Multiscale landscaping of droplet wettability on fibrous layers of facial masks

• Published in: Proceedings of the National Academy of Sciences - PNAS Vol. 119; no. 50; p. e2209586119
• Main Authors: Park, Sang Jin, Lee, Cho Hee, Kim, Yeonji, Ko, Jun Hyuk, Kim, Taewoo, Kim, Seong Jin, Nahm, Sahn, Cho, Hyesung, Moon, Myoung-Woon
• Format: Journal Article
• Language: English
• Published: United States National Academy of Sciences 13.12.2022
• Subjects: Contact angle; Contamination; Cushions; Droplets; Etching; Evaporation; Fibers; Impact tests; Landscaping; Masks; Microfibers; Micrometers; Mobility; Physical Phenomena; Physical Sciences; Plasma etching; Wettability; Wetting; facial masks; droplet impact resistance; microdroplet wettability; antidroplet fibers
• ISSN: 0027-8424; 1091-6490
• DOI: 10.1073/pnas.2209586119

Liquid mobility is ubiquitous in nature, with droplets emerging at all size scales, and artificial surfaces have been designed to mimic such mobility over the past few decades.
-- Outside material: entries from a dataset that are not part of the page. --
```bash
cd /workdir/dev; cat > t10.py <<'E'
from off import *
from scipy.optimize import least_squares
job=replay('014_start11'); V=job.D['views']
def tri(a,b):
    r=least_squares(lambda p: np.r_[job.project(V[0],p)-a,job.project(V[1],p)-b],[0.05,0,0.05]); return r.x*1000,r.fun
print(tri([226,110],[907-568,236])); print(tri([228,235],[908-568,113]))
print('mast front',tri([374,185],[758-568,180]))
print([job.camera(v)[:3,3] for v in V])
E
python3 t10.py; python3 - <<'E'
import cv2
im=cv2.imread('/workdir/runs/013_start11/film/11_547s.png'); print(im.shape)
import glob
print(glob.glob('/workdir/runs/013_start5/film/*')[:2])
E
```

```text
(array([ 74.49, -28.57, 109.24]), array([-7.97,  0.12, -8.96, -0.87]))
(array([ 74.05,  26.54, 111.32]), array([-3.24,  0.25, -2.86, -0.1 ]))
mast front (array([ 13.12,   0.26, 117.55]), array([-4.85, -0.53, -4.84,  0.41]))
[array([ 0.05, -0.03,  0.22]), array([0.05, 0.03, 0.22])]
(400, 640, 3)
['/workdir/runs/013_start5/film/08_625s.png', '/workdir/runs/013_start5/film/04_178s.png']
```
Meanwhile, millimeter-sized droplets are frequently used for wettability characterization, even with facial mask applications, although these applications have a droplet-size target range that spans from millimeters to aerosols measuring less than a few micrometers. Unlike large droplets, microdroplets can interact sensitively with the fibers they contact with and are prone to evaporation. However, wetting behaviors at the single-microfiber level remain poorly understood. Herein, we characterized the wettability of fibrous layers, which revealed that a multiscale landscape of droplets ranged from the millimeter to the micrometer scale. The contact angle (CA) values of small droplets on pristine fibrous media showed sudden decrements, especially on a single microfiber, owing to the lack of air cushions for the tiny droplets. Moreover, droplets easily adhered to the pristine layer during droplet impact tests and then yielding widespread areas of contamination on the microfibers. To resolve this, we carved nanowalls on the pristine fibers by plasma etching, which effectively suppressed such wetting phenomena. Significantly, the resulting topographies of the microfibers managed the dynamic wettability of droplets at the multiscale, which reduced the probability of contamination with impact droplets and suppressed the wetting transition upon evaporation. These findings for the dynamic wettability of fibrous media will be useful in the fight against infectious droplets.